Syndrome d'activation macrophagique secondaire à une tuberculose : à propos de trois cas

Résumé PO26-637
Benbrahim S.*1 ; Aharmim M.1 ; Bourkadi J.E.1 ; Marc K.1
1Service de Pneumologie, Hôpital Moulay youssef chu Ibn Sina, Rabat ,MAROC

Auteur correspondant : Benbrahim S. 


Introduction

Le syndrome d'activation macrophagique (SAM) est une complication rare mais grave de la tuberculose résultant d'une activation immunitaire excessive et non contrôlée. Son diagnostic, souvent retardé, il repose sur un ensemble de critères clinico- biologiques.

Observations

Nous rapportons trois cas de SAM compliquant une tuberculose. Cas 1 : Une femme de 43 ans, VIH+, présentait une miliaire tuberculeuse avec pancytopénie, hyperferritinémie (3300 ng/mL) et hémophagocytose médullaire. Guérison sous traitement antibacillaire. Cas 2 Une femme de 45 ans présente une douleur abdominale, des vomissements et une toux. Les examens initiaux révèlent une pancytopénie, une hyperferritinémie (11 830 ng/mL) et une atteinte hépatique. L'étoposide a été initié pour un SAM suspecté. La détérioration ultérieure a révélé une tuberculose multifocale (pulmonaire, choroïdienne et cérébrale), Le traitement antituberculeux a conduit à une récupération complète. Cas 3 : Une femme de 30 ans, suivie pour lupus sous immunosuppresseurs, a présenté une miliaire tuberculeuse confirmée bactériologiquement compliquée d'un SAM (bicytopénie, ferritine à 12 355 ng/mL).
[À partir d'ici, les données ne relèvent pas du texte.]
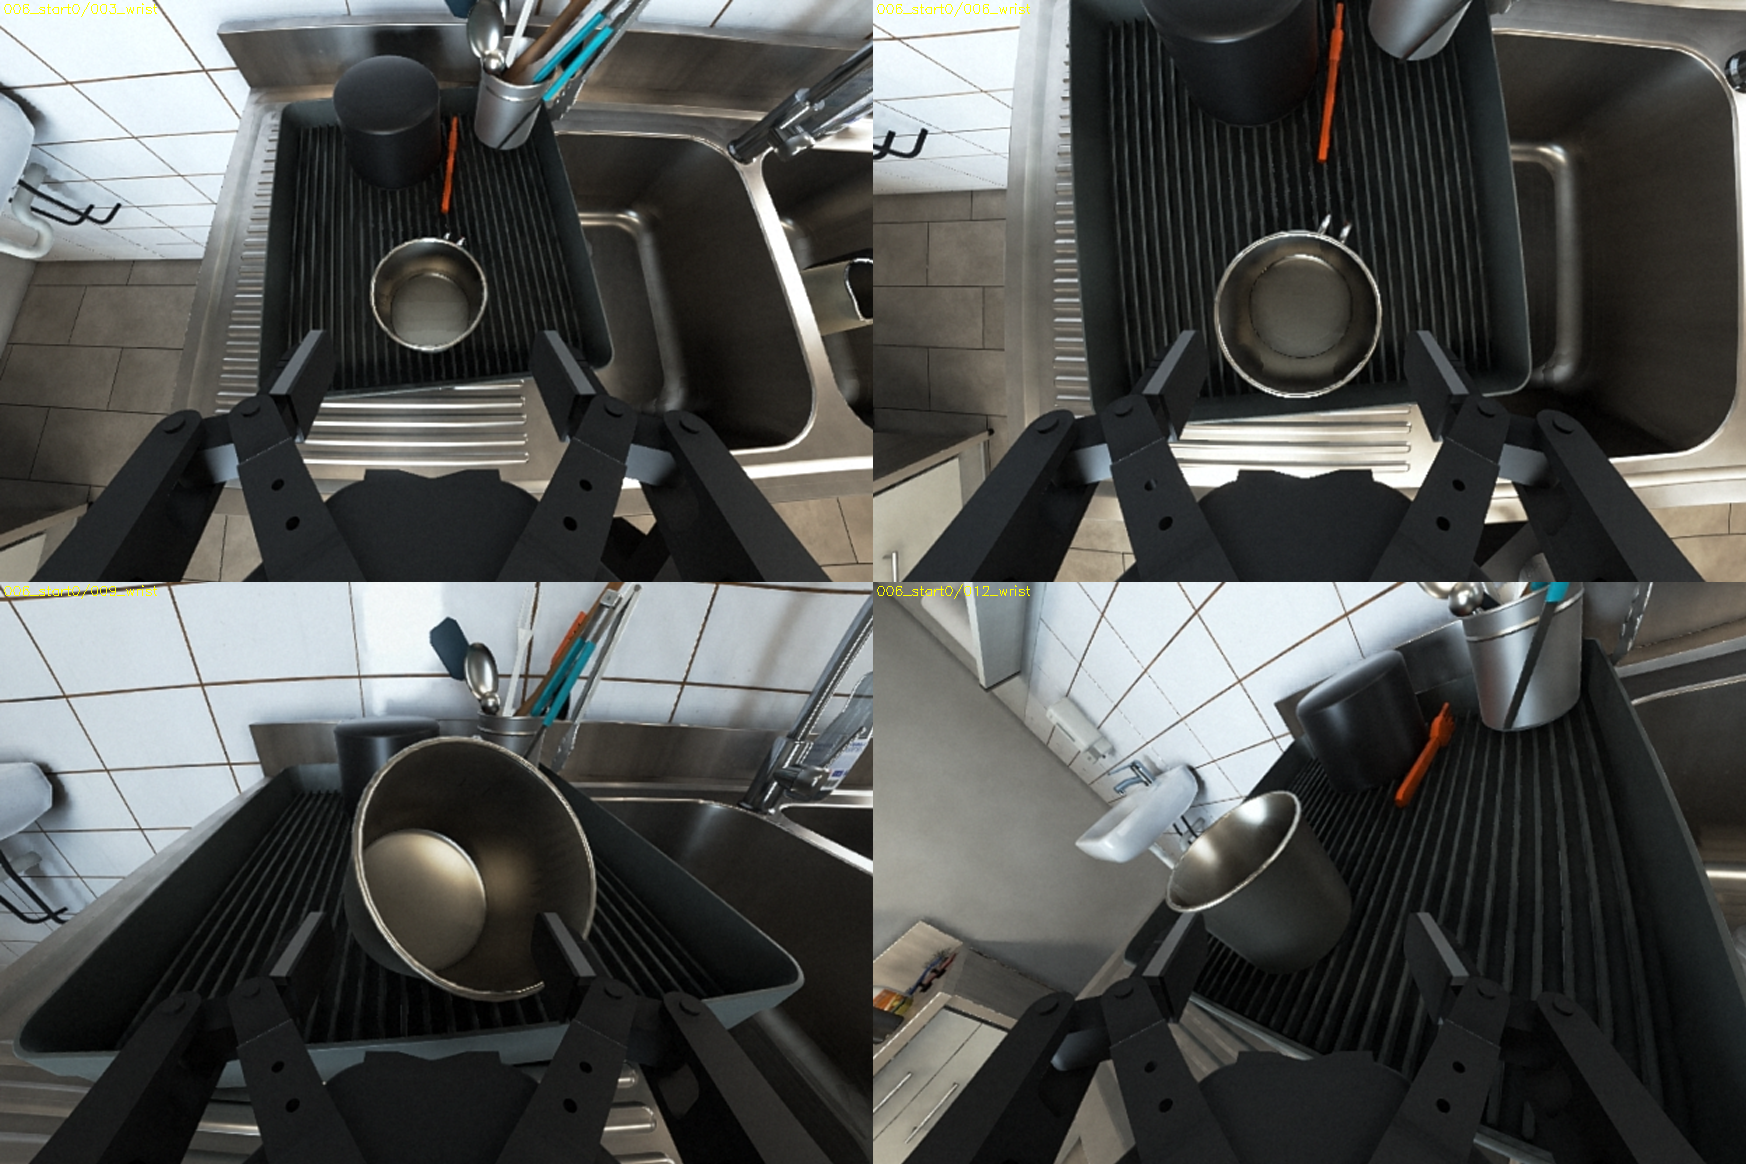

L'évolution fut favorable sous association antituberculeux et corticothérapie.

Discussion

Le SAM est une urgence immuno-hématologique. Son association avec la tuberculose, bien que rare, est sévère. Le diagnostic, basé sur multiples critères (fièvre, cytopénies, hyperferritinémie souvent majeure>10 000 ng/mL, hémophagocytose), est souvent retardé car mimant un sepsis. Le dilemme thérapeutique réside dans la gestion de l'hyperinflammation sans aggraver l'infection. Le traitement antbacillaire est la pierre angulaire, efficace seul dans certains cas (Cas 1). Les immunosuppresseurs (corticoïdes, étoposide) sont controversés : l'étoposide sans traitement antibacillaire peut aggraver la tuberculose (Cas 2), tandis que les corticoïdes peuvent être nécessaires dans les SAM sévères ou avec maladie auto-immune sous-jacente (Cas 3), mais toujours en association immédiate avec le traitement antibacillaire. Le pronostic est sombre (~50% de mortalité), dépend d'un diagnostic précoce par la vigilance devant toute cytopénie ou hyperferritinémie inexpliquée chez un tuberculeux, et d'une prise en charge multidisciplinaire priorisant le traitement antibacillaire.

Conclusion

Le SAM est une complication sévère de la tuberculose. L'instauration rapide de traitement antibacillaire est le pivot du traitement. L'utilisation des immunosuppresseurs doit être prudente, réservée aux cas les plus sévères ou à ceux avec maladie auto-immune sous-jacente.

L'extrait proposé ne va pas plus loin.